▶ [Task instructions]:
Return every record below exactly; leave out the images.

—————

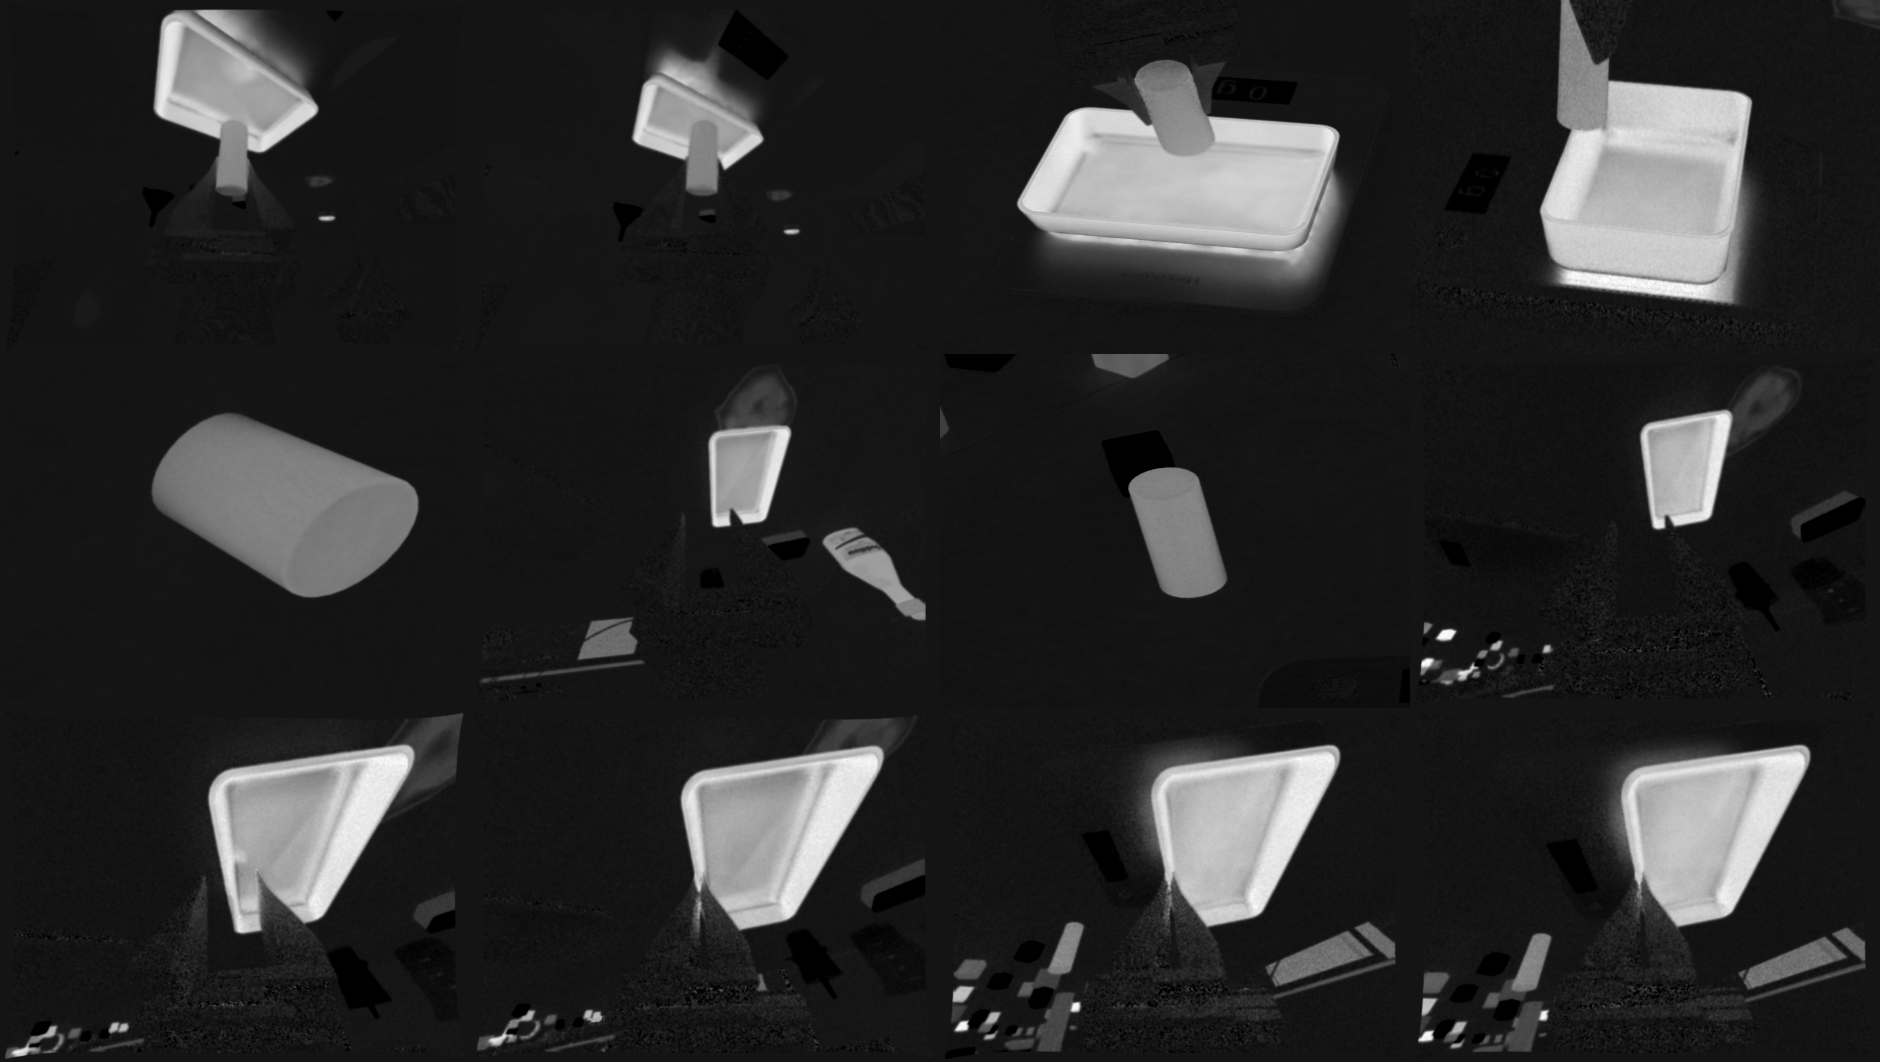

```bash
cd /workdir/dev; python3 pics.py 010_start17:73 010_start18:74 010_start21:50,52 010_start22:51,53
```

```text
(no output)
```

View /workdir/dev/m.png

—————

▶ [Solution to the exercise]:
```bash
cd /workdir/dev; python3 pics.py 010_start17:73 010_start18:74 010_start21:50,52 010_start22:51,53
```

```text
(no output)
```

View /workdir/dev/m.png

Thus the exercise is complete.